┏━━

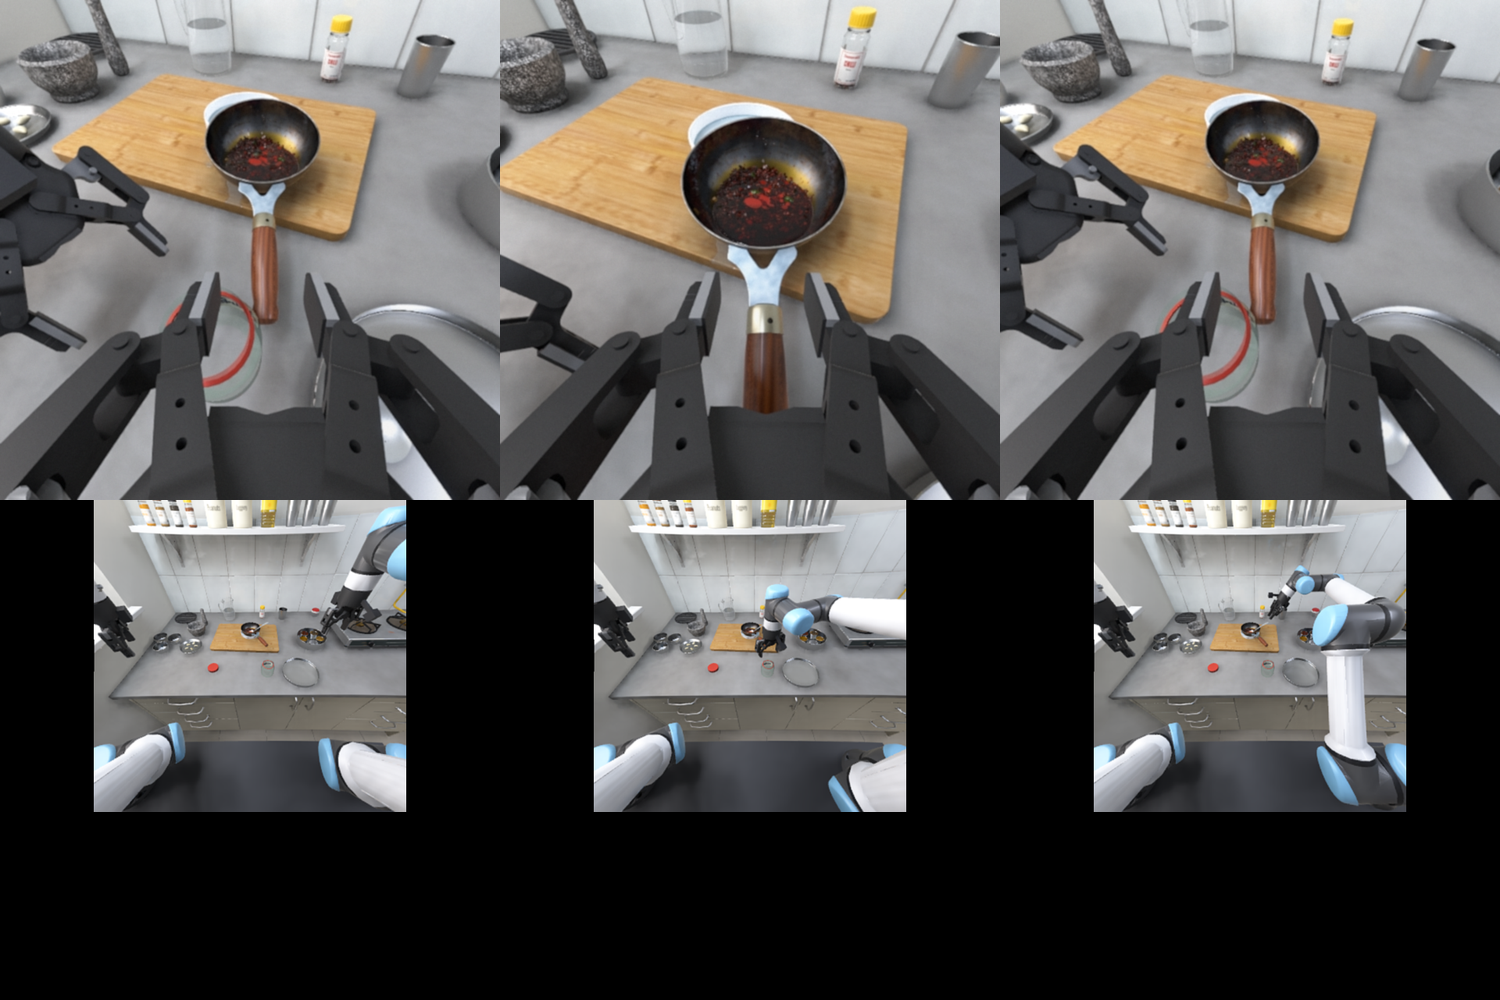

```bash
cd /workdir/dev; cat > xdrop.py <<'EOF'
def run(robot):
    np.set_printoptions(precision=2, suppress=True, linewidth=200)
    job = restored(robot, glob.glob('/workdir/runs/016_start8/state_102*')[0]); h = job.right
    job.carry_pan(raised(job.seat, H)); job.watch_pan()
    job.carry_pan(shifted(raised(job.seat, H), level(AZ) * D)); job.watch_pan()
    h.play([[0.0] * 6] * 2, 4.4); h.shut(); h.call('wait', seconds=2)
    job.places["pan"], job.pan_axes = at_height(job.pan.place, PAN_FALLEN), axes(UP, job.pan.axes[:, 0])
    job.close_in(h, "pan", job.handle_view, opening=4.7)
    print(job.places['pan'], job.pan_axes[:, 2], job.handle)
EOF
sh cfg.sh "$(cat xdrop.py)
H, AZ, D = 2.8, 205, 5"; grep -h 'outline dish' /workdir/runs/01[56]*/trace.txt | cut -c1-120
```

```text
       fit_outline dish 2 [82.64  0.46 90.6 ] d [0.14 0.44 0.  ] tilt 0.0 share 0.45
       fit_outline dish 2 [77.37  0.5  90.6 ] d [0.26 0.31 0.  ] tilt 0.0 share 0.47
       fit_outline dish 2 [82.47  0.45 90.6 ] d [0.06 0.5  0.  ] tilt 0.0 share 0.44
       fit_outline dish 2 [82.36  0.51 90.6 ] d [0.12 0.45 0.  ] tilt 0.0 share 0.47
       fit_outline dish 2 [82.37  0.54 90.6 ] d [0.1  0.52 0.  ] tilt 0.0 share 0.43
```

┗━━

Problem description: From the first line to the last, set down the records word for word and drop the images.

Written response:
```bash
cd /workdir/dev; cat > xdrop.py <<'EOF'
def run(robot):
    np.set_printoptions(precision=2, suppress=True, linewidth=200)
    job = restored(robot, glob.glob('/workdir/runs/016_start8/state_102*')[0]); h = job.right
    job.carry_pan(raised(job.seat, H)); job.watch_pan()
    job.carry_pan(shifted(raised(job.seat, H), level(AZ) * D)); job.watch_pan()
    h.play([[0.0] * 6] * 2, 4.4); h.shut(); h.call('wait', seconds=2)
    job.places["pan"], job.pan_axes = at_height(job.pan.place, PAN_FALLEN), axes(UP, job.pan.axes[:, 0])
    job.close_in(h, "pan", job.handle_view, opening=4.7)
    print(job.places['pan'], job.pan_axes[:, 2], job.handle)
EOF
sh cfg.sh "$(cat xdrop.py)
H, AZ, D = 2.8, 205, 5"; grep -h 'outline dish' /workdir/runs/01[56]*/trace.txt | cut -c1-120
```

```text
       fit_outline dish 2 [82.64  0.46 90.6 ] d [0.14 0.44 0.  ] tilt 0.0 share 0.45
       fit_outline dish 2 [77.37  0.5  90.6 ] d [0.26 0.31 0.  ] tilt 0.0 share 0.47
       fit_outline dish 2 [82.47  0.45 90.6 ] d [0.06 0.5  0.  ] tilt 0.0 share 0.44
       fit_outline dish 2 [82.36  0.51 90.6 ] d [0.12 0.45 0.  ] tilt 0.0 share 0.47
       fit_outline dish 2 [82.37  0.54 90.6 ] d [0.1  0.52 0.  ] tilt 0.0 share 0.43
```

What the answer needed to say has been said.